CA Democrats scale back emissions bill

MIAMI - JULY 11:  Exhaust flows out of the tailpipe of a vehicle at , "Mufflers 4 Less", July 11, 2007 in Miami, Florida. Florida Governor Charlie Crist plans on adopting California's tough car-pollution standards for reducing greenhouse gases under executive orders he plans to sign Friday in Miami.  (Photo by Joe Raedle/Getty Images)

In a remarkable reversal, California Democrats have dropped a main provision in landmark legislation ratcheting up emissions regulations. As Republicans cheered, liberals nationwide decried the turnabout, with Golden State environmentalists blaming a sizable campaign against the bills launched by a nervous oil industry.

Fueling fears

Petroleum interests were able to use Democrats’ dramatic objectives to raise an effective alarm in one of the most reliably anti-carbon states in the union. “The oil industry has poured money into a campaign against SB350, calling the legislation the ‘California Gas Restriction Act of 2015’ and warning that it could lead to bans on SUVs,” as ThinkProgress noted; according to the original terms of the bill, passed by the state Senate, California would be committed to a 50 percent reduction in gasoline use in both cars and trucks. In the new bill, expected to clear the Assembly, that provision has been removed.

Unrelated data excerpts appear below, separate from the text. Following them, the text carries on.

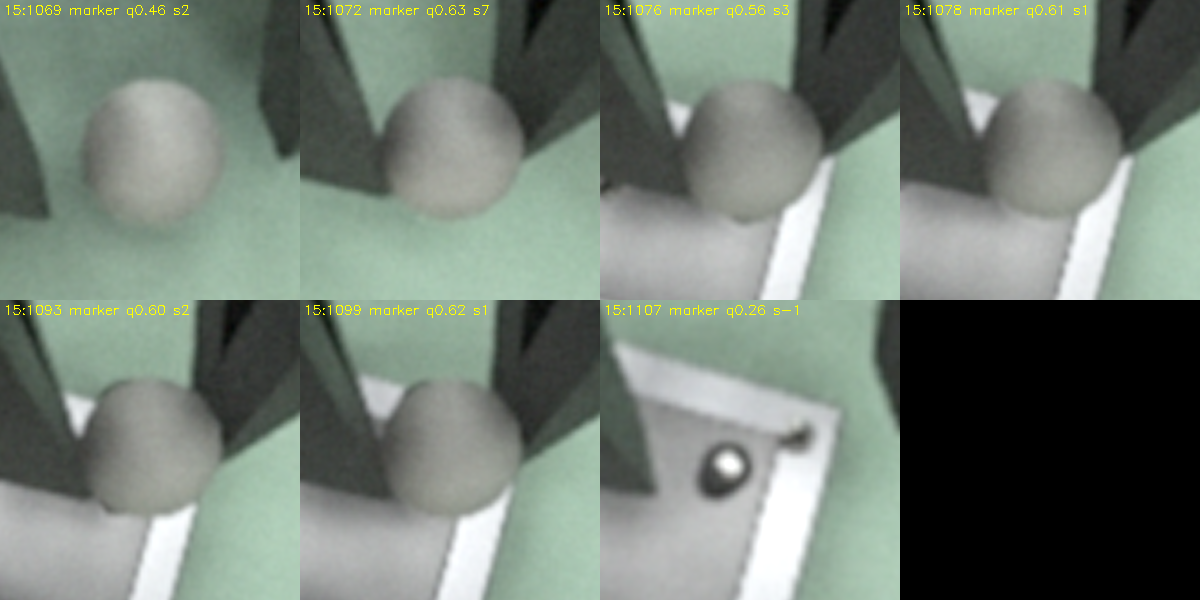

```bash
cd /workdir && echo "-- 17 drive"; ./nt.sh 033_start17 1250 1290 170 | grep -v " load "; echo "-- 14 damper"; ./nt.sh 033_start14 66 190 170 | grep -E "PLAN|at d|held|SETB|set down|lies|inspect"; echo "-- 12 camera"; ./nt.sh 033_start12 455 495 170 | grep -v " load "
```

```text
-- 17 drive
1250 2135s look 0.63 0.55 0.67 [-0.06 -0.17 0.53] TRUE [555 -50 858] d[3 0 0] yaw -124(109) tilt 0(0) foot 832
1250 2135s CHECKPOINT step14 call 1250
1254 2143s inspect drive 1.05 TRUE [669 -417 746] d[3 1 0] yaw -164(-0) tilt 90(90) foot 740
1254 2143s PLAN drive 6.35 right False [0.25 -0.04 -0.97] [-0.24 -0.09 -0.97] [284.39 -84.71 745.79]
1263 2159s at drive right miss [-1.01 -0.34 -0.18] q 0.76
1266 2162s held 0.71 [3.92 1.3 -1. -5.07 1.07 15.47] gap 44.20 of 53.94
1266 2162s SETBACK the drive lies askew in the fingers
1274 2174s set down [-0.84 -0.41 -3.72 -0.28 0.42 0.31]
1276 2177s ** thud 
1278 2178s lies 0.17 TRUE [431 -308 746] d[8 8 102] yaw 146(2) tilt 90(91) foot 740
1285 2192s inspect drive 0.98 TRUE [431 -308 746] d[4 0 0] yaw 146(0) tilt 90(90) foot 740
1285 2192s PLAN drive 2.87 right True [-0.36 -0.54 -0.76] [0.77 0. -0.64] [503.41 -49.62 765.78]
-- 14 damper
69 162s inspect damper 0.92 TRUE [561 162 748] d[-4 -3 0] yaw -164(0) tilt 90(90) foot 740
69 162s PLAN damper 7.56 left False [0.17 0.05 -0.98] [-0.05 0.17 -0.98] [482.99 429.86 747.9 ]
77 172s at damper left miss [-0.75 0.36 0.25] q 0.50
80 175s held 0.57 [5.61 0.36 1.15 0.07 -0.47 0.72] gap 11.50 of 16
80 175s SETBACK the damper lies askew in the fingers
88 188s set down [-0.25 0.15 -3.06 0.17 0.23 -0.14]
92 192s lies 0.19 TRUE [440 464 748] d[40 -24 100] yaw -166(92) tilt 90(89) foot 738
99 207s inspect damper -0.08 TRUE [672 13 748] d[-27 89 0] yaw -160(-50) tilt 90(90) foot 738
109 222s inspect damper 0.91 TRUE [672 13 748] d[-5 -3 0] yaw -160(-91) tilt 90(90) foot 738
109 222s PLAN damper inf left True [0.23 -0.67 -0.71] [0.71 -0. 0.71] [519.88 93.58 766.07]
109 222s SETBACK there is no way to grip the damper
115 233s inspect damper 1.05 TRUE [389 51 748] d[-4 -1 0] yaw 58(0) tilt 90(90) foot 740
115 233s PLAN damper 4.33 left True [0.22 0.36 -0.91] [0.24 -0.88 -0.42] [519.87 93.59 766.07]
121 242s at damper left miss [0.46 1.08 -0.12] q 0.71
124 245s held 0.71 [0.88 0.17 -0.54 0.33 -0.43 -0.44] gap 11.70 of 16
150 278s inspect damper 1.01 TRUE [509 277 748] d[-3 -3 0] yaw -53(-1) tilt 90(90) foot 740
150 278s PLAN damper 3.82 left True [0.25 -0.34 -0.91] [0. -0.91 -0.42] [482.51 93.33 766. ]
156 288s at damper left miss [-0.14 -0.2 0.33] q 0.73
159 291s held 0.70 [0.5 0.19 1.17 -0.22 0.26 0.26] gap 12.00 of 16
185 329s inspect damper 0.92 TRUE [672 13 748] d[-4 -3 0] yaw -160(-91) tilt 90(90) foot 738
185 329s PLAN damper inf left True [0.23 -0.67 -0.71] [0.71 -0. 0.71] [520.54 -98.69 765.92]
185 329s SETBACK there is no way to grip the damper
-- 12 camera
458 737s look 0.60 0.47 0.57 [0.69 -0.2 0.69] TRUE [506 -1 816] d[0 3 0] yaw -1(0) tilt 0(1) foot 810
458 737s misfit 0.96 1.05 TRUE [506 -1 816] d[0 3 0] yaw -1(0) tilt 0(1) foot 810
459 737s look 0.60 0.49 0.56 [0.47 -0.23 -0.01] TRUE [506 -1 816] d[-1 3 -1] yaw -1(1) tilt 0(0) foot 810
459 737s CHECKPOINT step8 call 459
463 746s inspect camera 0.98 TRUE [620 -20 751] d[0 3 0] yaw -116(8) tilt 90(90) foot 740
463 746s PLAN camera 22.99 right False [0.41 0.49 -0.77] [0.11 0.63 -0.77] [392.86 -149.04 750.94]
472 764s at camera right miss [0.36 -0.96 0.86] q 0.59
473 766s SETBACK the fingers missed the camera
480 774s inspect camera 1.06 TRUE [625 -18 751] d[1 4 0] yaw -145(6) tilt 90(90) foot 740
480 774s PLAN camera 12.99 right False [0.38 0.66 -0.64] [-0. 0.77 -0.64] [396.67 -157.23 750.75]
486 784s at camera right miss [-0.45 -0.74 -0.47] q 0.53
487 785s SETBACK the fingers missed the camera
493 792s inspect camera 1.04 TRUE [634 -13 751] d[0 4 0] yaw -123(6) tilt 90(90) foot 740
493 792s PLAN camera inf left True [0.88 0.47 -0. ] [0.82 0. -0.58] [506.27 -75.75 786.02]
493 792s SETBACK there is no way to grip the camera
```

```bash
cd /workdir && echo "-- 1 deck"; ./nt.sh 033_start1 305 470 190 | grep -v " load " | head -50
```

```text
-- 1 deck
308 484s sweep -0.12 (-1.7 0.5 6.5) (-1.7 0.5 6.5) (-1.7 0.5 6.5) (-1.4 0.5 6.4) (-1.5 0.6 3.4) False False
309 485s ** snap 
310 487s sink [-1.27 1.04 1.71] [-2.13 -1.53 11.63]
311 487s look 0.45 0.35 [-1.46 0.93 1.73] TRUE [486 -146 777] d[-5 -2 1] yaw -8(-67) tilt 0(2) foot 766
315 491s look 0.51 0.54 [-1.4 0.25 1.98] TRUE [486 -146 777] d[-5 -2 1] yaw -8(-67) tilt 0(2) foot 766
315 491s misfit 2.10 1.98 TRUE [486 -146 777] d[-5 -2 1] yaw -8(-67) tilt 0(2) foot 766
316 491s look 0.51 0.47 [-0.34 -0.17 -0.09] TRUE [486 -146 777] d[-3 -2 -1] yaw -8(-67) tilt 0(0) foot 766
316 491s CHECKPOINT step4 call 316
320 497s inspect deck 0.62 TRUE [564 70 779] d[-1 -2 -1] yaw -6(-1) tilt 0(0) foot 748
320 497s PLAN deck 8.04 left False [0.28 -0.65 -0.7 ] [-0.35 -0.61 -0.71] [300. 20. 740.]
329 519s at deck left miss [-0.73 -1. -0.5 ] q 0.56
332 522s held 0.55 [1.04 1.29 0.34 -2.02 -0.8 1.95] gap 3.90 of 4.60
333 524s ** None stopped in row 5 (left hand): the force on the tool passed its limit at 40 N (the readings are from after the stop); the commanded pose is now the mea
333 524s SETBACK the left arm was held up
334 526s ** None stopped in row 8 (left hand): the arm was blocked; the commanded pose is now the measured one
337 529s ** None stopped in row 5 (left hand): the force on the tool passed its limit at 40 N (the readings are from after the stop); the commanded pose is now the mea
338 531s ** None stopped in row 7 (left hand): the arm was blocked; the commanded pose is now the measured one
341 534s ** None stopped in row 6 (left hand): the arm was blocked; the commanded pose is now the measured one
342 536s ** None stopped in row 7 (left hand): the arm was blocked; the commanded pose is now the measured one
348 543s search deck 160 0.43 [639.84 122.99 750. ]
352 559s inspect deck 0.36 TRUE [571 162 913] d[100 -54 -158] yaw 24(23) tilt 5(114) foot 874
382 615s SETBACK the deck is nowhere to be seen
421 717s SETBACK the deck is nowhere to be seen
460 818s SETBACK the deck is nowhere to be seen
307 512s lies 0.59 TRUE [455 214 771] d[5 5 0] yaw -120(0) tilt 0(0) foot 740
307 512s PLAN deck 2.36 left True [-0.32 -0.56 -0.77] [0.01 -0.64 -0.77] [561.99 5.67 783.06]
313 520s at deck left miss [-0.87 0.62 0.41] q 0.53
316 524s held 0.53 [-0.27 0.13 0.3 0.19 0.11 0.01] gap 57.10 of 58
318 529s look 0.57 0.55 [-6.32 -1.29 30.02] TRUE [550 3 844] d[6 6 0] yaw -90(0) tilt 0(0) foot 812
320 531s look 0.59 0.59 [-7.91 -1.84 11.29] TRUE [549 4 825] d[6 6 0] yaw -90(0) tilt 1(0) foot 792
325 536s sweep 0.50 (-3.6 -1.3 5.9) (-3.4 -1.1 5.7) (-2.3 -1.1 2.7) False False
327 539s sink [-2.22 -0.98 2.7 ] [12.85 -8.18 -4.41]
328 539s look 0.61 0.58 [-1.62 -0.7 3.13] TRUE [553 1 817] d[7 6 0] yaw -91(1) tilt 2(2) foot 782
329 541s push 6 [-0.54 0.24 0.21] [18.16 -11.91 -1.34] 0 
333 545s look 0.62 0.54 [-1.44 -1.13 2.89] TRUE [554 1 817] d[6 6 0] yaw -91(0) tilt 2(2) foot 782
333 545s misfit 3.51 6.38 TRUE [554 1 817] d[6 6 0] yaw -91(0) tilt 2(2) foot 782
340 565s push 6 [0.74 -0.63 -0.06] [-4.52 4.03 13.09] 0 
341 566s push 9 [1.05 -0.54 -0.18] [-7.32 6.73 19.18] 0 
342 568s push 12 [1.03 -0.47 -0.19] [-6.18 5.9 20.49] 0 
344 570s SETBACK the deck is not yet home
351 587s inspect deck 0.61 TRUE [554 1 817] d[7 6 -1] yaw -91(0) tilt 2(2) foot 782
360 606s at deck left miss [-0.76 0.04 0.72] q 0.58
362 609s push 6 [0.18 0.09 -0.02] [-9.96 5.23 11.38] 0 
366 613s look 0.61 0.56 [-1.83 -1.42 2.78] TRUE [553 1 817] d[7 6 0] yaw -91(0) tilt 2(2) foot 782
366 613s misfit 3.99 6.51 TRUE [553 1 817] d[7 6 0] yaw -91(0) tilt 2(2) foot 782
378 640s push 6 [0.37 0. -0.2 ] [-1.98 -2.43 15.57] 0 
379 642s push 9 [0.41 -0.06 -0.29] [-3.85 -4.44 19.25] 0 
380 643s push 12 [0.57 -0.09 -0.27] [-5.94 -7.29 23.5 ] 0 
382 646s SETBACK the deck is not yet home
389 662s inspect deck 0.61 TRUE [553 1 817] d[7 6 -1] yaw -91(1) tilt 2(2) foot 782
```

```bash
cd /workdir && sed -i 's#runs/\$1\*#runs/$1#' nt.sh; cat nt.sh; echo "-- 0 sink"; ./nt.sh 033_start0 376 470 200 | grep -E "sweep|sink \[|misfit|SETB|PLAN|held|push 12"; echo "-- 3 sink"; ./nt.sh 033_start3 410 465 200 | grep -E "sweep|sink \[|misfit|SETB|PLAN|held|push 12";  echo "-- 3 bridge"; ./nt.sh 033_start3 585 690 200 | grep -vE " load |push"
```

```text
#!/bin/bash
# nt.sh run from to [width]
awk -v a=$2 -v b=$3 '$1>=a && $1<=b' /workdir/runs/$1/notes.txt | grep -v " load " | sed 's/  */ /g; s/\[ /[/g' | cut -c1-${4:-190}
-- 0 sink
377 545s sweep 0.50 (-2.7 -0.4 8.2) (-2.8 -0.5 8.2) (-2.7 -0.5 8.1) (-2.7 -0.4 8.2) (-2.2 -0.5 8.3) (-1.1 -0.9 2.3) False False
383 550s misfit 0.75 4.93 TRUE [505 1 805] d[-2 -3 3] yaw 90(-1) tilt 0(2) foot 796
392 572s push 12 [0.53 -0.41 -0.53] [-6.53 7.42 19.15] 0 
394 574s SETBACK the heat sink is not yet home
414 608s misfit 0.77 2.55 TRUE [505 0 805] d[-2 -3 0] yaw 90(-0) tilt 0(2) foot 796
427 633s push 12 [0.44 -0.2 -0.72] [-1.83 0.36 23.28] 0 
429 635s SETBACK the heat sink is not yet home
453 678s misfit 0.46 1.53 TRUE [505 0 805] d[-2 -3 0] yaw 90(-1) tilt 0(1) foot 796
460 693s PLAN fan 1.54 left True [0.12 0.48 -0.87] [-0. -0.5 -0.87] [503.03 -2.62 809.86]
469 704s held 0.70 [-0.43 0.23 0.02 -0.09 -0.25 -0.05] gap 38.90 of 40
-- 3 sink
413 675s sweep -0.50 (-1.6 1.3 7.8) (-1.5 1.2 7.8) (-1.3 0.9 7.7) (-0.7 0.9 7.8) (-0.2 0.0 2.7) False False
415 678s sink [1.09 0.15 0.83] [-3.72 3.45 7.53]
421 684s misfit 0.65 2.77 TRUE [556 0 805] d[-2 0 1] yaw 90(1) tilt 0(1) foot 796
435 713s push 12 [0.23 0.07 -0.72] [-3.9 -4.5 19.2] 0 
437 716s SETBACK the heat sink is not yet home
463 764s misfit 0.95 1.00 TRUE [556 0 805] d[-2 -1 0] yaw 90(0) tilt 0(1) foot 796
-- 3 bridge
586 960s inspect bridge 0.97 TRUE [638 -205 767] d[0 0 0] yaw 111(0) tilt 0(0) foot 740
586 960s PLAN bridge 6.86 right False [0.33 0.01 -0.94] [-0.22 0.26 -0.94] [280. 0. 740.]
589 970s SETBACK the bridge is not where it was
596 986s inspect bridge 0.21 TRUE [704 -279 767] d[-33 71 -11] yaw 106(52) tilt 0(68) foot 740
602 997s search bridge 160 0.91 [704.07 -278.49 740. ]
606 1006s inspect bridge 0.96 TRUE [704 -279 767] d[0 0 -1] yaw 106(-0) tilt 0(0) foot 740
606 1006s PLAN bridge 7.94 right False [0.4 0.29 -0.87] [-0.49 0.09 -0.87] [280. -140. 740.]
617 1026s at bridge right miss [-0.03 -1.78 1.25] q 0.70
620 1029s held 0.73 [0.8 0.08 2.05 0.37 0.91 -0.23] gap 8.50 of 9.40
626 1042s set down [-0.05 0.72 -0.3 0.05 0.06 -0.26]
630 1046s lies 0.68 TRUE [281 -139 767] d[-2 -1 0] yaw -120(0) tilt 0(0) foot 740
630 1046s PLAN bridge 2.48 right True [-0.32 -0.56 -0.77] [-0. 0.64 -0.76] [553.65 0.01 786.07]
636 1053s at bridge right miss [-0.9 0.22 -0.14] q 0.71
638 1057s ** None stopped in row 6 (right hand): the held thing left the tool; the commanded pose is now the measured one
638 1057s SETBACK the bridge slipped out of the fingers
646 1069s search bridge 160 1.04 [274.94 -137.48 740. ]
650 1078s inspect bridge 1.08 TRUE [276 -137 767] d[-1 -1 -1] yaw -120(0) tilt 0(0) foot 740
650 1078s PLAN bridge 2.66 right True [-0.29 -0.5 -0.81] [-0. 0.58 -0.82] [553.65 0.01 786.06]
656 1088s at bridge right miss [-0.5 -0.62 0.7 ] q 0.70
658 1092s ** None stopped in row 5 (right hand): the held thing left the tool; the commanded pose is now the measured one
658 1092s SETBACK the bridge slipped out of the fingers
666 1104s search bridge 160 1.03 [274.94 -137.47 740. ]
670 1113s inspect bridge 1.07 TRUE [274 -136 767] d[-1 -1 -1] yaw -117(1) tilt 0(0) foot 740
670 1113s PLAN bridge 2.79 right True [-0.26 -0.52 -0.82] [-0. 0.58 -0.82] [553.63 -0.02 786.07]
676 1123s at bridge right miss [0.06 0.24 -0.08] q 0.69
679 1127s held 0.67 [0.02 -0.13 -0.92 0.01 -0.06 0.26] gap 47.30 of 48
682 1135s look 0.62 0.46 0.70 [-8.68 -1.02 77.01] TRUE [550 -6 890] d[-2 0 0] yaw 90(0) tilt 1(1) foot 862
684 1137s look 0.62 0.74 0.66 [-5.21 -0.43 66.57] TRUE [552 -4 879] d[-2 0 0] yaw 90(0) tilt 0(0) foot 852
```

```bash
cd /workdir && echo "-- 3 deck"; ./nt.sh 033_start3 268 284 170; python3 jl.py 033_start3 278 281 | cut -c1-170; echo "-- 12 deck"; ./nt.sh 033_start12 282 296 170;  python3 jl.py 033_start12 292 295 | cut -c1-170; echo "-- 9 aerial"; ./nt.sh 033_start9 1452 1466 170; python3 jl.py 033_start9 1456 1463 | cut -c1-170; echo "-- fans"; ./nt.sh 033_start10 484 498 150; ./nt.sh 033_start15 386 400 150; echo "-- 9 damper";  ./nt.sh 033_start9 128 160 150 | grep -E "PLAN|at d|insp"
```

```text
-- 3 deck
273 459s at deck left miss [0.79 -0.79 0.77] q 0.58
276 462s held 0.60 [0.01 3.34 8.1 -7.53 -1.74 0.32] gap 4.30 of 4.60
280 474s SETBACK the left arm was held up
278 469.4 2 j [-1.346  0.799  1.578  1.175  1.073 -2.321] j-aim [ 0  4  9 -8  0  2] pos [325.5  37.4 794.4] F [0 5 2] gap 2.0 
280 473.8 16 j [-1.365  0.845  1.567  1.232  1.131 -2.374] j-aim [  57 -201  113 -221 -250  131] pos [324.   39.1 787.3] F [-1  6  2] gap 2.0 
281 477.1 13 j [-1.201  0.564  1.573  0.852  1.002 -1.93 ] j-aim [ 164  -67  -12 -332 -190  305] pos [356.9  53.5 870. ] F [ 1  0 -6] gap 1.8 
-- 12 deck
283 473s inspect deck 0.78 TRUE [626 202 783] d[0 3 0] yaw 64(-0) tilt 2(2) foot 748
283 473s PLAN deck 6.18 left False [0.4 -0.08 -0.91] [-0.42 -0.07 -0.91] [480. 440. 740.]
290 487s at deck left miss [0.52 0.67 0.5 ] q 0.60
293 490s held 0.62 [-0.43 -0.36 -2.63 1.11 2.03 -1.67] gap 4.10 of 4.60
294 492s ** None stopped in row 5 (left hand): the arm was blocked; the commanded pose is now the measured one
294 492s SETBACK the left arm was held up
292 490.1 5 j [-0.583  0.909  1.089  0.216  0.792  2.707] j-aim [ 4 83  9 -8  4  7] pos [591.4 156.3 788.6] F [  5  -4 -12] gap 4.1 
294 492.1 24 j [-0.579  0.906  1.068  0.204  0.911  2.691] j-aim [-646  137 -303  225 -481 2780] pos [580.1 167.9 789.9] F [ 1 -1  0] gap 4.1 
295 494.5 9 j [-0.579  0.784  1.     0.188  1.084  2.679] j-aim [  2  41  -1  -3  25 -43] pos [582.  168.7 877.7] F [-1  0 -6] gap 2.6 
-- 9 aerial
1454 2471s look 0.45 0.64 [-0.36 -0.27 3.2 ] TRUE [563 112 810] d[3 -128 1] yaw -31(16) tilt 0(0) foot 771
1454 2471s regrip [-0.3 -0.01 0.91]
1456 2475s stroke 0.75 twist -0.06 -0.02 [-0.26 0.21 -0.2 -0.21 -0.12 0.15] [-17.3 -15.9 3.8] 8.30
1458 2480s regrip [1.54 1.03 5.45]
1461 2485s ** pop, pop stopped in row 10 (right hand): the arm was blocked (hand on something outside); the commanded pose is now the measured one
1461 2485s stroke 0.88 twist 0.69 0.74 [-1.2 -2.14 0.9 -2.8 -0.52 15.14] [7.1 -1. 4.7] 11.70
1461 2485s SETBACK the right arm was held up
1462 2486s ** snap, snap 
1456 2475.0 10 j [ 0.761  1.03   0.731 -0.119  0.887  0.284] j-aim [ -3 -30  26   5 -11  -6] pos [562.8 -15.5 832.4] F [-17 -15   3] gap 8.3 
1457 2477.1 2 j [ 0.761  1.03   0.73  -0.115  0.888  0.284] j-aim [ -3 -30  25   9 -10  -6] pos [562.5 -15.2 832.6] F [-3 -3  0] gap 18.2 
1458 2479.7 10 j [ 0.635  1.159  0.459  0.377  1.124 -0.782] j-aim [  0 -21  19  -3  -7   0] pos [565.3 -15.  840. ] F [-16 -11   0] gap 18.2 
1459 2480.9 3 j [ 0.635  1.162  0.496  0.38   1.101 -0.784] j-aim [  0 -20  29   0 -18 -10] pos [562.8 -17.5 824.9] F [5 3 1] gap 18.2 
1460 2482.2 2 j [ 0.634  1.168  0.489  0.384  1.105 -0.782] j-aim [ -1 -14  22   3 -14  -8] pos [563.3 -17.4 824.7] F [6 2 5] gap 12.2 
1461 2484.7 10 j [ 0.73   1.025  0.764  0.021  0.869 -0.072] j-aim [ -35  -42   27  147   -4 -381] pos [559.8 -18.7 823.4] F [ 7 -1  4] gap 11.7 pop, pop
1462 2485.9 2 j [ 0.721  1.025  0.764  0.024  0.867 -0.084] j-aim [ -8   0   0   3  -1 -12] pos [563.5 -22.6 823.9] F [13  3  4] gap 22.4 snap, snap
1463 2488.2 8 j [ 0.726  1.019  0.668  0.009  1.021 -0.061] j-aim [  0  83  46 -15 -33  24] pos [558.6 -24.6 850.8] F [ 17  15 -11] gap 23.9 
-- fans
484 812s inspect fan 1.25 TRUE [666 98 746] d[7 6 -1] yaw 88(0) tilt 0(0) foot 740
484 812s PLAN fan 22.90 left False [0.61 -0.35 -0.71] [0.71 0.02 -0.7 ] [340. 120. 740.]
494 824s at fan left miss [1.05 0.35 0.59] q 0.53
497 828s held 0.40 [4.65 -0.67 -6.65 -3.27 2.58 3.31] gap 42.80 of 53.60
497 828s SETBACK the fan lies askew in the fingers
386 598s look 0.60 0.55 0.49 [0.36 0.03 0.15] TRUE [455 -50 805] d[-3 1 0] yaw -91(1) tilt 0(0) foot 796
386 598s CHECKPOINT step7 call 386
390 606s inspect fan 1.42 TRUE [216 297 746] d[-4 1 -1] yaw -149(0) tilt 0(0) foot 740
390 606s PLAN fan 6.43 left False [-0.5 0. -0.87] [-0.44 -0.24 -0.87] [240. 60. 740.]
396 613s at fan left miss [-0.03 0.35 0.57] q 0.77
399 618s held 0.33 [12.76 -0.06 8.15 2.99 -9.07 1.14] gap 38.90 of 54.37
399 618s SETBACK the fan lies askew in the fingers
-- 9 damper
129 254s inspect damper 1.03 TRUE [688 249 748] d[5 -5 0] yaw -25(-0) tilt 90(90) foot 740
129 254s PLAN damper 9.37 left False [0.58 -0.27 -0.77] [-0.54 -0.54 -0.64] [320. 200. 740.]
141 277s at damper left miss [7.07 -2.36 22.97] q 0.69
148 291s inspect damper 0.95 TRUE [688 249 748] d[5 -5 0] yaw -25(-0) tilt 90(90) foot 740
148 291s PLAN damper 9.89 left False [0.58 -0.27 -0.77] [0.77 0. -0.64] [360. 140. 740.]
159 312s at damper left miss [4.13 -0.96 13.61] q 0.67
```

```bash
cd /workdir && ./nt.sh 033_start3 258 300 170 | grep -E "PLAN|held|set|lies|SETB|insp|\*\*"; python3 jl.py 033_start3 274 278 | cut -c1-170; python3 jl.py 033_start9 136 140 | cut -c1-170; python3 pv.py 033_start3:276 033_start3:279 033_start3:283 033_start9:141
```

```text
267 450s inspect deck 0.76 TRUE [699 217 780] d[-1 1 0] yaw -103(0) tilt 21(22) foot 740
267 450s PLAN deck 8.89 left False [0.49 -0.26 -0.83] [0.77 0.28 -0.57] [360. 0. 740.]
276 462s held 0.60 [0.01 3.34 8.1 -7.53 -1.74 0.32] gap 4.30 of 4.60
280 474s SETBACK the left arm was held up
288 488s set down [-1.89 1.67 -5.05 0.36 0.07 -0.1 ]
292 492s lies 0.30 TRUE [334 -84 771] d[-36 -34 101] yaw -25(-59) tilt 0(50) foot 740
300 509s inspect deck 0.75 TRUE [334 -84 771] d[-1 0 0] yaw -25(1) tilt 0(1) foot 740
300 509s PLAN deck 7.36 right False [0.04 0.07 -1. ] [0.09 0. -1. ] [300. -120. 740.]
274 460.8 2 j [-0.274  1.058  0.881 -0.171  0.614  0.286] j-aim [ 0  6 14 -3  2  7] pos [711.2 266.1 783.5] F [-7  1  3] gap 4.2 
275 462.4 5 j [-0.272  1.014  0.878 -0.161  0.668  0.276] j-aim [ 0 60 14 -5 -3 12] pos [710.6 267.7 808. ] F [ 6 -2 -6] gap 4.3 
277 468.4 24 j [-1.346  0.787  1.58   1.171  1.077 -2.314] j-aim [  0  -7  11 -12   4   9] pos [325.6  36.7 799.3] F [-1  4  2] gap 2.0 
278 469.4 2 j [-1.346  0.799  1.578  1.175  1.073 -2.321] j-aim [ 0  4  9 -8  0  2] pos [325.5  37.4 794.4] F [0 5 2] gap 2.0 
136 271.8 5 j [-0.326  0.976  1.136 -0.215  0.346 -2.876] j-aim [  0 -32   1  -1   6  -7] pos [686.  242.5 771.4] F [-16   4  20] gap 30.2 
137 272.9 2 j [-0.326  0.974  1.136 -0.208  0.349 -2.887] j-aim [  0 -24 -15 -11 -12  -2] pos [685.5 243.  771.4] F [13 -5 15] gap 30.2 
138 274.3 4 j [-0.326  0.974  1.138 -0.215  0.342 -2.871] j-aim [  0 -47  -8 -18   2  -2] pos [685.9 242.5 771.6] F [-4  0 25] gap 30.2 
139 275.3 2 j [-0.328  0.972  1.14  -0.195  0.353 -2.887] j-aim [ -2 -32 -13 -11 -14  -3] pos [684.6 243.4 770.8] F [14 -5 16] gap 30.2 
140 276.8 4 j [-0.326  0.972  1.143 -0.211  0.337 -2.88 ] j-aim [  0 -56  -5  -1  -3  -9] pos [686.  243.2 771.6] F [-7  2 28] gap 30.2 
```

Substantial curbs on emissions remained, however. “The amended bill still aims to curb carbon emissions from two other sectors of the energy industry,” the Wall Street Journal observed. “Using 2016 levels as the starting point, the legislation would require the state’s utilities to get half their power from renewable sources and all buildings in the state to increase their energy efficiency by 50 percent.”

Nevertheless, the more modest version of SB350 marked the second of two big disappointments for environmentalist policy advocates in California and around the country. As the Journal added, SB32, which would slash state emissions by 80 percent from 1990 levels before 2050, also passed a vote in the Senate only to run aground in the Assembly.

Sharp rhetoric

Supporters of SB350, including Senate Leader Kevin de Leon, were adamant that industry scaremongering scuttled the 50 percent petroleum cut. Remarking on the bill’s modification, the New York Times reported, he said, “Big Oil might be on the right side of their shareholder reports, but we’re on the right side of history.”

Activists sharpened the message on their own terms. “Kathryn Phillips, who runs the Sierra Club’s California chapter, went even further, saying that the oil industry was waging ‘war on humanity’ by blocking efforts to reduce heat-emissions as much as scientists say is necessary to avert catastrophe,” MSNBC noted. Phillips, the network added, described the industry as “ruthless” and “determined to tell every lie they can and to scare people to death just so they can keep as much market share as possible.”

But a different, more practical factor weighed heavily on the minds of skittish Democrats. “The decision on how to carry out the proposed cuts would have been left to the state’s Air Resources Board, a matter of strong concern to many lawmakers,” according to the Times. If the board made decisions adversely impacting constituents, many of whom have already been struggling economically, the consequences could be dire. What’s more, angry voters would have little way to respond but at the ballot box.

An uncertain future

For now, however, anger was concentrated among climate activists convinced that the world’s fortunes depend in outsized measure on California’s ability to demonstrate a path forward on strict emissions reductions. “If they can’t succeed in their ambitions,” MSNBC suggested of Sacramento’s liberals, “it raises serious questions about the fate of a hoped for global climate agreement this December in Paris.”

Their dismay was compounded by the outright defeat of this year’s other embattled emissions bill, SB32, introduced by state Sen. Fran Pavley, D-Agoura Hills. “Pavley tried to overcome opposition to her measure by changing it to provide more legislative oversight of the state’s powerful Air Resources Board,” the Los Angeles Times noted. But skeptics were unmoved, the Times reported. Meanwhile, Gov. Jerry Brown’s office pulled its support out of concerns that it had become toothless, leaving Pavley to promise she would reintroduce the bill next year.